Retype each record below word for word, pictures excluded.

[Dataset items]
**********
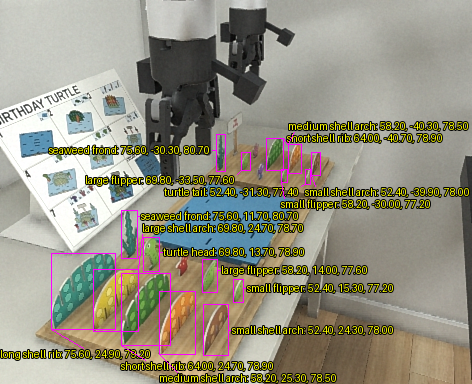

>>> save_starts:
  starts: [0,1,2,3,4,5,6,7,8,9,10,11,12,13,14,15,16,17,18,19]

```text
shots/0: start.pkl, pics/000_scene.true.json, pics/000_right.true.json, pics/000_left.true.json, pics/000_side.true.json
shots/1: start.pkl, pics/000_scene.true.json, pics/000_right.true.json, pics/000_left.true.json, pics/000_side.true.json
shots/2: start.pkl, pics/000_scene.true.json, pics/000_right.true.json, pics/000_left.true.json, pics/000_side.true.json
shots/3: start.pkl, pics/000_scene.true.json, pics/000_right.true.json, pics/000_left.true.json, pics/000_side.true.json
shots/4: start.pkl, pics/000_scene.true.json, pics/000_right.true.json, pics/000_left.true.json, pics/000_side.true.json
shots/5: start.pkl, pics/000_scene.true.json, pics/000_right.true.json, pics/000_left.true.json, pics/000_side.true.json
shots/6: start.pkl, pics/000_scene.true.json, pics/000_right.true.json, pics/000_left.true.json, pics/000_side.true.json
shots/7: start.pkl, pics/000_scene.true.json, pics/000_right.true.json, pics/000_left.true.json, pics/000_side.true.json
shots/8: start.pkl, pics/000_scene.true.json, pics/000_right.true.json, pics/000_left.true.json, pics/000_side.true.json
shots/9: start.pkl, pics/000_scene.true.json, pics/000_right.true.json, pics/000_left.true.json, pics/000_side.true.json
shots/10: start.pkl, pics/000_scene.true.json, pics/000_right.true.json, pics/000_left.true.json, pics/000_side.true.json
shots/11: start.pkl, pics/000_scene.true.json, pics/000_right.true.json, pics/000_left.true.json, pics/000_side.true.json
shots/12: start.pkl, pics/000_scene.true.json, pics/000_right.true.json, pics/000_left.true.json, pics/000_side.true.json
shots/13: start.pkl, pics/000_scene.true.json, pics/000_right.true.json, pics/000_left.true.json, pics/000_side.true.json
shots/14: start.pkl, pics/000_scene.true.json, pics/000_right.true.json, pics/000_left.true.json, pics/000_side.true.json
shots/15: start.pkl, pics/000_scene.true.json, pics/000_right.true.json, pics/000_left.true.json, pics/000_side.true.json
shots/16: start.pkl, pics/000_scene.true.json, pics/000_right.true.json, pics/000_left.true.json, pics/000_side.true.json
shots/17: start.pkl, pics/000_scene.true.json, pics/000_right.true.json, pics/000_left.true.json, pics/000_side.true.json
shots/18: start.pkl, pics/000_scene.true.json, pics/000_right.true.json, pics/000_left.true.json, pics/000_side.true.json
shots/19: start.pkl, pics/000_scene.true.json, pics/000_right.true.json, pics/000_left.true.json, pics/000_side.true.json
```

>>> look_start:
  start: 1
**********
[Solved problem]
>>> save_starts:
  starts: [0,1,2,3,4,5,6,7,8,9,10,11,12,13,14,15,16,17,18,19]

```text
shots/0: start.pkl, pics/000_scene.true.json, pics/000_right.true.json, pics/000_left.true.json, pics/000_side.true.json
shots/1: start.pkl, pics/000_scene.true.json, pics/000_right.true.json, pics/000_left.true.json, pics/000_side.true.json
shots/2: start.pkl, pics/000_scene.true.json, pics/000_right.true.json, pics/000_left.true.json, pics/000_side.true.json
shots/3: start.pkl, pics/000_scene.true.json, pics/000_right.true.json, pics/000_left.true.json, pics/000_side.true.json
shots/4: start.pkl, pics/000_scene.true.json, pics/000_right.true.json, pics/000_left.true.json, pics/000_side.true.json
shots/5: start.pkl, pics/000_scene.true.json, pics/000_right.true.json, pics/000_left.true.json, pics/000_side.true.json
shots/6: start.pkl, pics/000_scene.true.json, pics/000_right.true.json, pics/000_left.true.json, pics/000_side.true.json
shots/7: start.pkl, pics/000_scene.true.json, pics/000_right.true.json, pics/000_left.true.json, pics/000_side.true.json
shots/8: start.pkl, pics/000_scene.true.json, pics/000_right.true.json, pics/000_left.true.json, pics/000_side.true.json
shots/9: start.pkl, pics/000_scene.true.json, pics/000_right.true.json, pics/000_left.true.json, pics/000_side.true.json
shots/10: start.pkl, pics/000_scene.true.json, pics/000_right.true.json, pics/000_left.true.json, pics/000_side.true.json
shots/11: start.pkl, pics/000_scene.true.json, pics/000_right.true.json, pics/000_left.true.json, pics/000_side.true.json
shots/12: start.pkl, pics/000_scene.true.json, pics/000_right.true.json, pics/000_left.true.json, pics/000_side.true.json
shots/13: start.pkl, pics/000_scene.true.json, pics/000_right.true.json, pics/000_left.true.json, pics/000_side.true.json
shots/14: start.pkl, pics/000_scene.true.json, pics/000_right.true.json, pics/000_left.true.json, pics/000_side.true.json
shots/15: start.pkl, pics/000_scene.true.json, pics/000_right.true.json, pics/000_left.true.json, pics/000_side.true.json
shots/16: start.pkl, pics/000_scene.true.json, pics/000_right.true.json, pics/000_left.true.json, pics/000_side.true.json
shots/17: start.pkl, pics/000_scene.true.json, pics/000_right.true.json, pics/000_left.true.json, pics/000_side.true.json
shots/18: start.pkl, pics/000_scene.true.json, pics/000_right.true.json, pics/000_left.true.json, pics/000_side.true.json
shots/19: start.pkl, pics/000_scene.true.json, pics/000_right.true.json, pics/000_left.true.json, pics/000_side.true.json
```

>>> look_start:
  start: 1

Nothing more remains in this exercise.